Мы, по обетованию Его (Иисуса), ожидаем нового неба и новой земли, на которых обитает правда. (II Пет. 3, 13.)
В Царстве Божием, на новой земле, под новым небом, будет, конечно, и новая брачная любовь. С большей надеждой и большим бесстрашием, чем Данте, никто не устремлялся к этой новой любви; с большей мукою никто не был распят на ее кресте. И если будет когда-нибудь эта любовь, то потому, что Данте любил Беатриче.
XII. В ЗУБАХ ВОЛЧИЦЫ
Выйти из внутреннего порядка бытия во внешний, из личного в общественный, из своего «я» — во всех, было тогда, по смерти Беатриче, единственным для Данте спасением.
Цель всего, чем он живет, «не созерцание, а действие». Только думать, смотреть, «созерцать», — вечная, для него, мука — Ад; созерцать и действовать — блаженство вечное — Рай. Кажется, в политику, в дела государственные, кинулся он, в те дни, очертя голову, «не думая откуда и куда идет», — как вспоминает Боккачио, — именно с этой надеждой: начать «действие».[298] Но и здесь, в бытии общественном, внешнем, подстерегали его, как и в бытии внутреннем, личном, соответственные искушения; те же, что у Сына Человеческого, только в обратном порядке.
Первое искушение, «плотскою похотию», lussuria, — полетом-падением с высей духа в бездну плоти; второе — властью, гордыней; третье — голодом, хлебом. «Бросься вниз», — слышится в ласковом мяуканье Пантеры; «если падши поклонишься мне, я дам тебе все царства мира», — слышится в яростном рыкании Льва, а в голодном вое Волчицы: «повели камням сим сделаться хлебами».
Данте, в политике, находится между Львом и Волчицей, или, говоря на языке наших дней, между «политической проблемой власти» и «социальной проблемой собственности».

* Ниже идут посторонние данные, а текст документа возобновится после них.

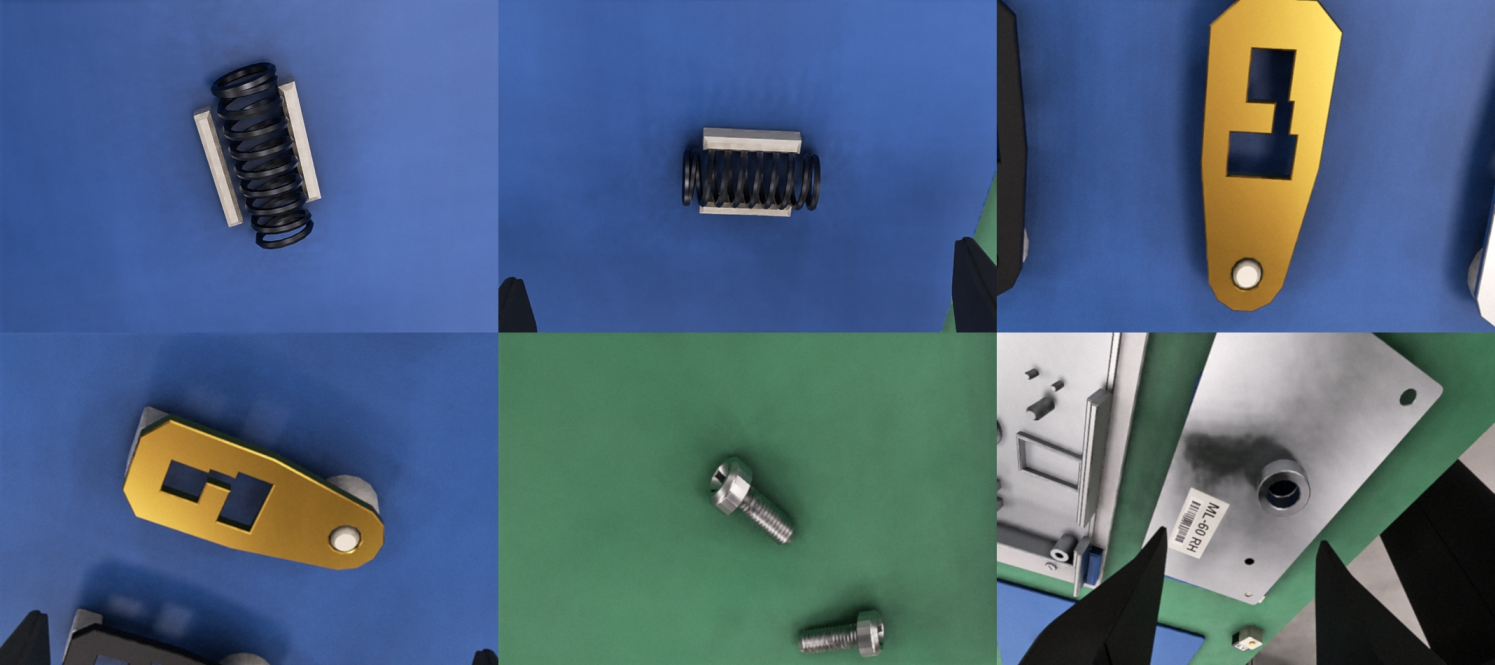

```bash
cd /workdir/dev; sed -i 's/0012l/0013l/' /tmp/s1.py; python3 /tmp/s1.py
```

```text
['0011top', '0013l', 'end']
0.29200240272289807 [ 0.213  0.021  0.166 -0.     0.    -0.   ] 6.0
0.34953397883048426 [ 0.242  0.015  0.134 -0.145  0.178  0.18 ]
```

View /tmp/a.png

Будь проклята, о древняя Волчица,
Что, в голоде своем ненасытимом,
Лютее всех зверей![299]
Чрево нее бездонное.
Чем больше ест она, тем голодней.[300]
Кто эта Волчица, мы хорошо знаем по страшному опыту: жадность богатых, столь же ненасытимая, как зависть бедных, — две равные муки одного и того же лютого волчьего голода.
О, жадность! всех, живущих на земле,
Ты поглотила так, что к небу
Поднять очей они уже не могут.[301]
Эта древняя и вечно юная Волчица — та самая проклятая собственность, которую так ненавидел «блаженный Нищий», противособственник, св. Франциск Ассизский. Легче верблюду пройти сквозь игольное ушко, нежели богатому, «собственнику», сыну древней Волчицы, войти в Царство Божие: это помнит св. Франциск, а грешные люди забыли; путь его покинули, пошли по другому пути. Раньше, чем где-либо, здесь, во Флоренции, в двух шагах от Ассизи, родины св. Франциска, начали они решать «социальную проблему», не с Богом, в любви, как он, а с дьяволом, в ненависти, как мы. Может быть, не случайно, а как раз для того, чтобы люди увидели и поняли (но не увидят, не поймут), рождается именно здесь, рядом с Коммунизмом Божественным, — дьявольский. В маленькой Флорентийской Коммуне, как во всех коммунах средних веков, уже начинается то, что кончится, — или сделается бесконечным, — в великой Коммуне всемирной, — в Коммунистическом Интернационале XX века; здесь открывается кровоточащая рана у самого сердца человечества, от которой оно и погибнет, если не спасет его единственный Врач.